Wednesday, May 24, 2006

panGloss

As you may have noticed , BlogScript has now officially changed its name to PanGloss. I'm not changing the URL currently, but to give due warning, I may well migrate this blog elsewhere in the next few months.

Why the change? Well, Blogscript was never exactly a catchy name. It was supposed to be the "blog for SCRIPT"; and SCRIPT was the acronym I dreamt up, six or seven years back, for the loose conglomeration of IT and IP law scholars at Edinburgh Law School , who later became the AHRC Centre for Intellectual Property and Technology Law in 2002. SCRIPT stood for Scottish Centre for Research into IP and Technology (Law) - rather easier to remember than the current research-council imposed name, you must admit:-) The original idea was this blog would feature contributions from the postgraduate students at the AHRC Centre, with a bit of help from myself and Andres Guadamuz, my co-teacher. In the end though, as ever, you can take a student to water, but you can't make him/her drink :-) and so, predictably, I ended up writing the content exclusively myself, and to my surprise, like most bloggers, becoming mildly addicted to the process.

And now I'm leaving Edinburgh, it seems a good time to formalise this as MY blog, not a blog for a particular course or university; and thus to dump the clunky "SCRIPT blog" name in favour of something with a bit more juice to it.

So why panGloss? Well, blame Paul Maharg. A month or so back, at the very enjoyable BILETA 2006 conference in Malta, Paul gave a storming talk entitled " ‘Borne back ceaselessly into the past’: Glossa, hypertext and the future of legal education". Paul's argument was loosely that some very interesting similarities can be observed between legal education in the centuries before the invention of the printing press, and curent electronic publishing and social software practice. Paul pointed out that in the pre Caxton world, when original texts were rare and expensive - texts like the Bible, or in law, the Roman Institutes and Digests - the practice arose of annotating them in hand writing round the edges, often in different colours and styles. These commentaries - "glosses" - were then sometimes published themselves, arranged as marginalia around the original text, as studiable texts in their own right. These glosses then over years themselves became the subject of scholarly lectures, debate and analysis, with a dense web of mutual cross referencing arising. Such glosses contributed enormously to the development of law in most of Western Europe. The analogies to blogs and hyperlinking are both obvious and irresistably enticing, and the Scottish contingent at BILETA, raised in the mixed legal system tradition on stories of the medieval Glossators and Post-Glossators, were almost too excited to stay in their seats.

So the idea of a law blog as a modern "gloss" stuck in my mind.
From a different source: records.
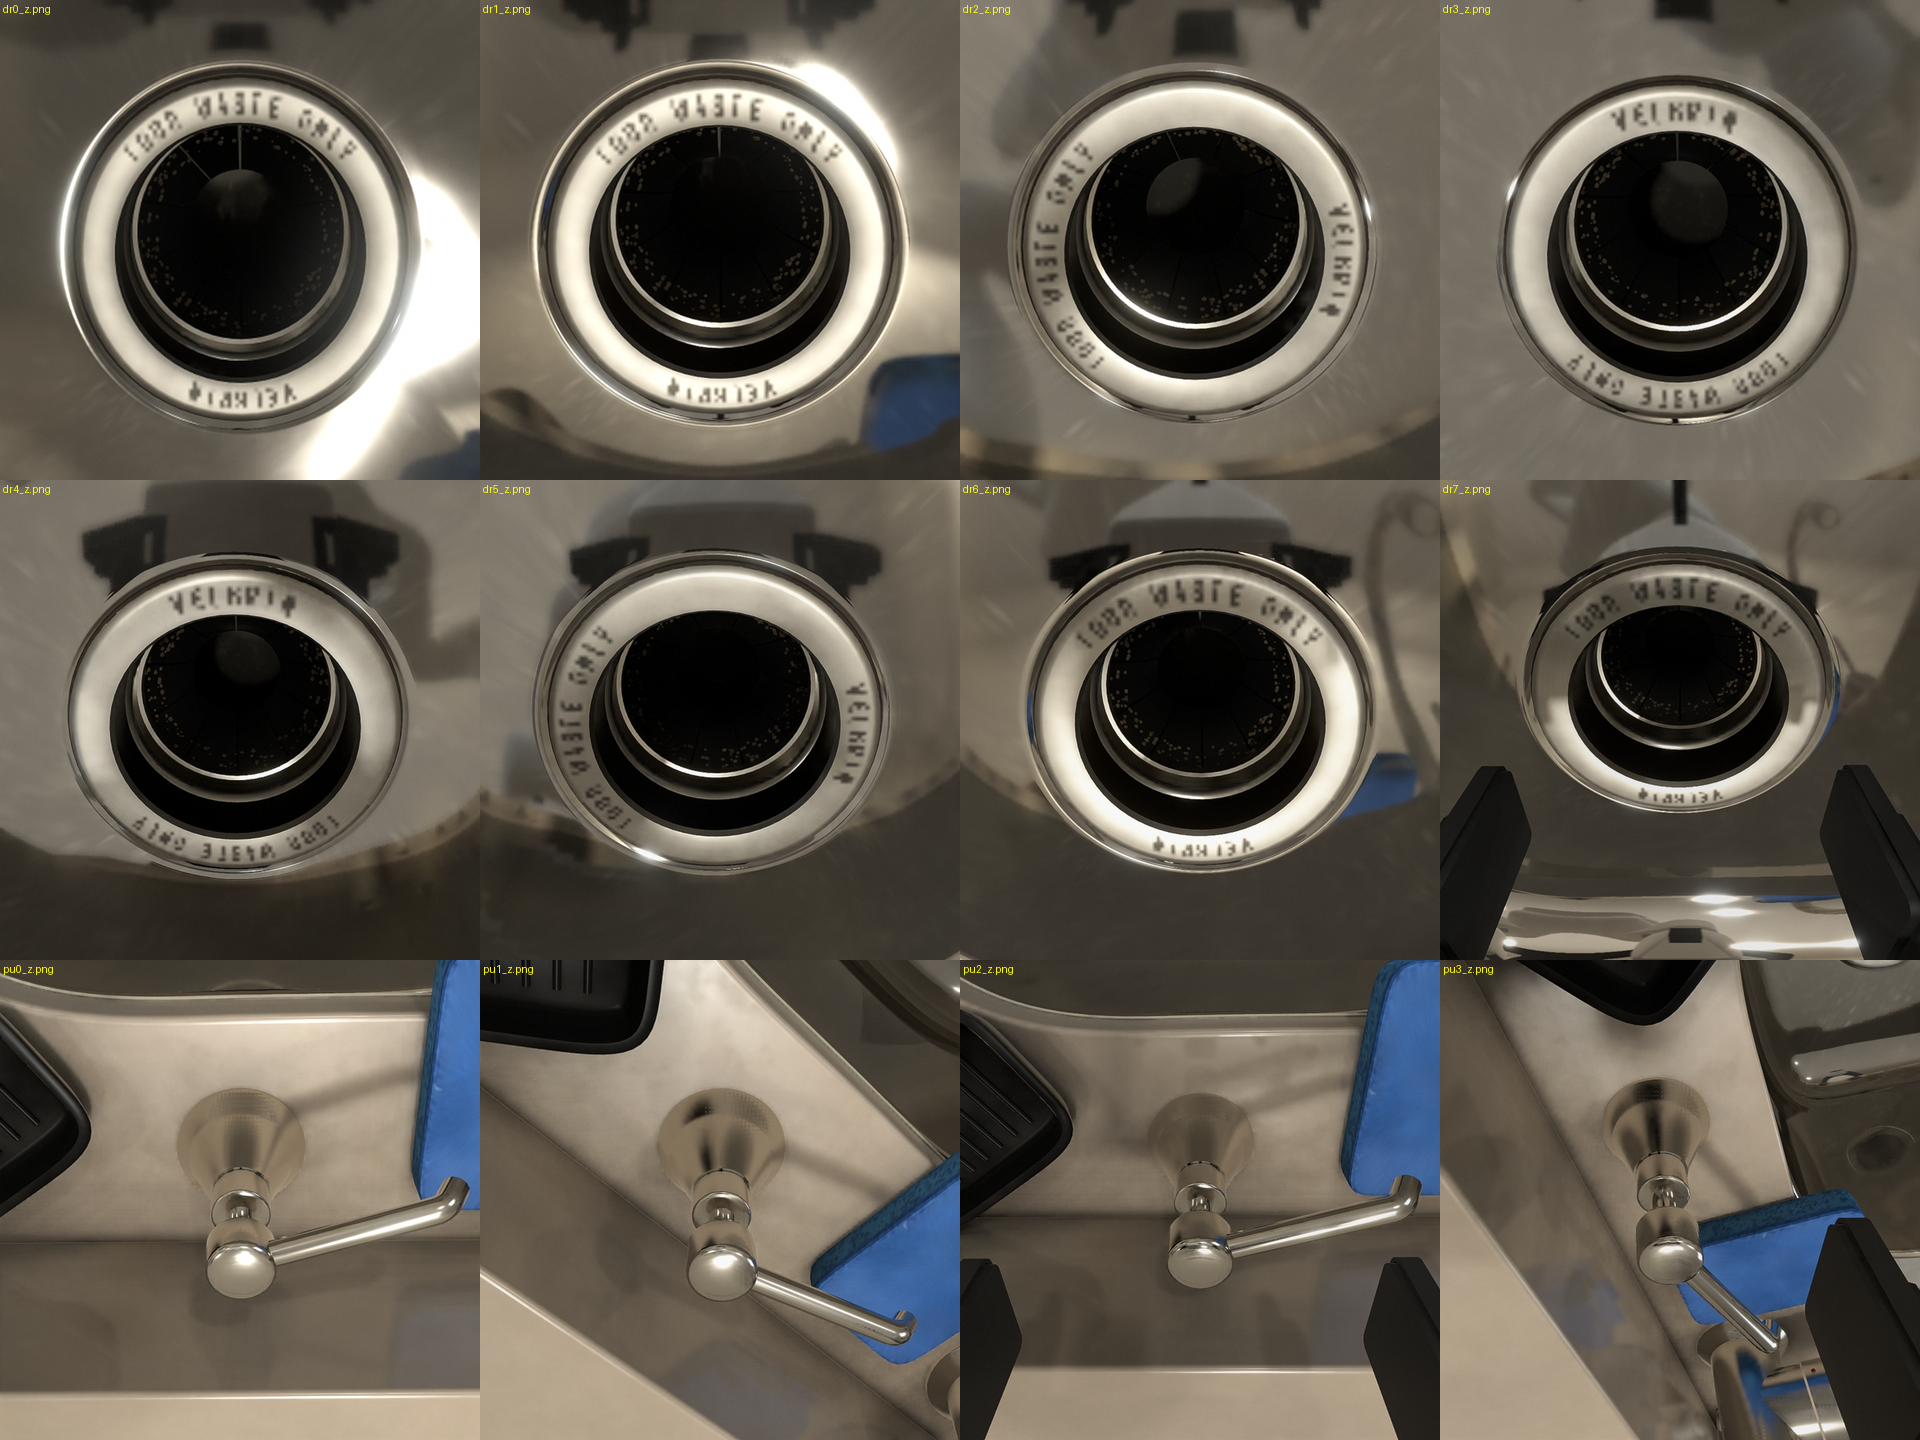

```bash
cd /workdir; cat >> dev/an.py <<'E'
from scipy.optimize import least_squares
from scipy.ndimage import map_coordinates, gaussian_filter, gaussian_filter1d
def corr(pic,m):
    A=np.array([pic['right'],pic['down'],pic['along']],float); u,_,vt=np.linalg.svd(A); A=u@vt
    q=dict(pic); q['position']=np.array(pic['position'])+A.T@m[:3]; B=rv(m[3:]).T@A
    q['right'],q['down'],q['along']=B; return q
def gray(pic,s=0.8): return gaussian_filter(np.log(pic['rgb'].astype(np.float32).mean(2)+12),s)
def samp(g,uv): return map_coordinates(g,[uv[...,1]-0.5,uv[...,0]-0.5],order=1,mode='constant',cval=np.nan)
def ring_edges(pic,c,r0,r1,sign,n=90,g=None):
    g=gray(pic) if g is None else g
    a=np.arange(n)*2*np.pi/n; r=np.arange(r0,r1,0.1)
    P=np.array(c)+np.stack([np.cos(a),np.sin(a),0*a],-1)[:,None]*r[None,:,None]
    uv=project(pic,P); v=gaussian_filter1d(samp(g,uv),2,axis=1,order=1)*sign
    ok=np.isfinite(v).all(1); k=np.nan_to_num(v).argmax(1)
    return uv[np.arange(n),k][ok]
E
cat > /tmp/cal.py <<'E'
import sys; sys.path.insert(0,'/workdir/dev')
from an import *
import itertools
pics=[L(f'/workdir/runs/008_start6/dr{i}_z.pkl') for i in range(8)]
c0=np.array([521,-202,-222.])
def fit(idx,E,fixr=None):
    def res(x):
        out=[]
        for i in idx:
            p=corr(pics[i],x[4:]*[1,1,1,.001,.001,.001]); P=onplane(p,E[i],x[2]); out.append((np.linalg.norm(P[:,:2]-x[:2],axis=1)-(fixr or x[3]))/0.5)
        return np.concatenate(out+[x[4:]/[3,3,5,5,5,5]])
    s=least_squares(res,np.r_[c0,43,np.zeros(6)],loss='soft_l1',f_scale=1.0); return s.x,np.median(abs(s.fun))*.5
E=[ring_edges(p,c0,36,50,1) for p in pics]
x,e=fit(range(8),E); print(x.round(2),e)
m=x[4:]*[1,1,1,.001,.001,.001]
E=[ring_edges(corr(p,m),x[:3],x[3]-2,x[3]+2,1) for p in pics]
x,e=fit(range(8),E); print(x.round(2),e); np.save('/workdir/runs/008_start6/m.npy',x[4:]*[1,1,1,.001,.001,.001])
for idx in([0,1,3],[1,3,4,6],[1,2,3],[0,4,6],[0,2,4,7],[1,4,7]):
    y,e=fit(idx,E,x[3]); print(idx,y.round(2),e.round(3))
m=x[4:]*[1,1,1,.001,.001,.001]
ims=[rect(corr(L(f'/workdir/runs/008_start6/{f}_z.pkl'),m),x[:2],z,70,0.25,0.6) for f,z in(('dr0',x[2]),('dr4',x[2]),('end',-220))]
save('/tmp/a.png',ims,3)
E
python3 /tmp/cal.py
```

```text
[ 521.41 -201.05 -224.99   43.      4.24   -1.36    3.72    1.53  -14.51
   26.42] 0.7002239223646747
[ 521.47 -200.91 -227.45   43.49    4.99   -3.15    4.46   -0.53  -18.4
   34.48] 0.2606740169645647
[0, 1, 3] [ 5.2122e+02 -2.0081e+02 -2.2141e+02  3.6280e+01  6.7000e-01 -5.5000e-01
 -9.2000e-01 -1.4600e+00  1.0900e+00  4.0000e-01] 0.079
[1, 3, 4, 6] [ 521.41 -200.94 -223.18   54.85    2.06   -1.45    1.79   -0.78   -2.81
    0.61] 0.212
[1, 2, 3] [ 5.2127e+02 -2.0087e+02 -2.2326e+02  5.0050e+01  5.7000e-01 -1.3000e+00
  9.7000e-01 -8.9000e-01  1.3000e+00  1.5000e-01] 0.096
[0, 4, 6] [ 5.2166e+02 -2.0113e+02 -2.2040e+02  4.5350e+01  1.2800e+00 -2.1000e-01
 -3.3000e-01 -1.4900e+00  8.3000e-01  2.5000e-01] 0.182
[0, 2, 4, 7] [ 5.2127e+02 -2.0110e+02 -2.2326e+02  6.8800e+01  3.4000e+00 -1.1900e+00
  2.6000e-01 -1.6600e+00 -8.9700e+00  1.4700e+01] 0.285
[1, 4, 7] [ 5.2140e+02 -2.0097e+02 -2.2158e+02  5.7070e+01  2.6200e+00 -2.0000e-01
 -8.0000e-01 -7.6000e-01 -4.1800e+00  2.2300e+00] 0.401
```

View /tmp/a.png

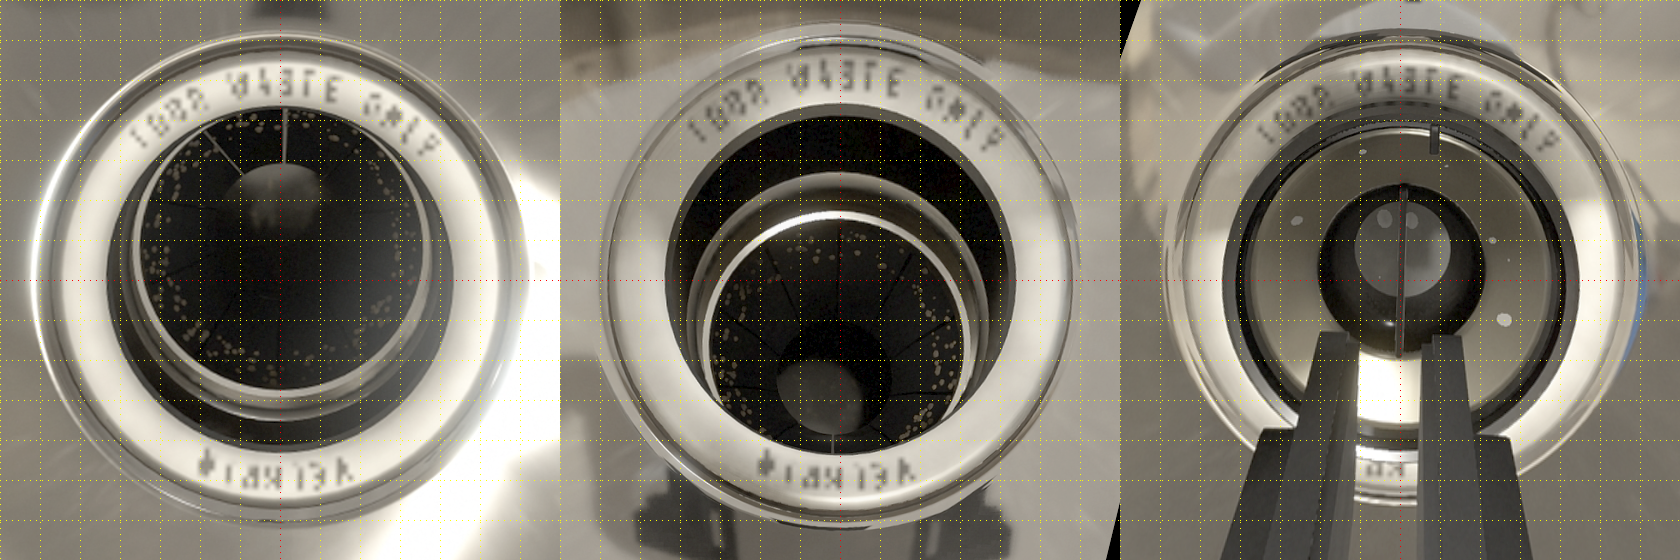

I once edited a hard copy fanzine called Gloss (gosh! how twentieth century!) so the new electronic Gloss had to be called something slightly more exciting. eGloss was too generic. iGloss was fun and a la mode, but sounded too much like an Apple product, or maybe a paint commercial. GLawss was clever but far too cutesy. panGloss , with its echoes of Voltaire and the best of all things in the best of all possible worlds seemed to strike a suitably optimistic and technophilic note. So panGloss it is. Be seeing you!

1 comment:

Anonymous said...

Very clever - I thought it was merely a reference to Candide.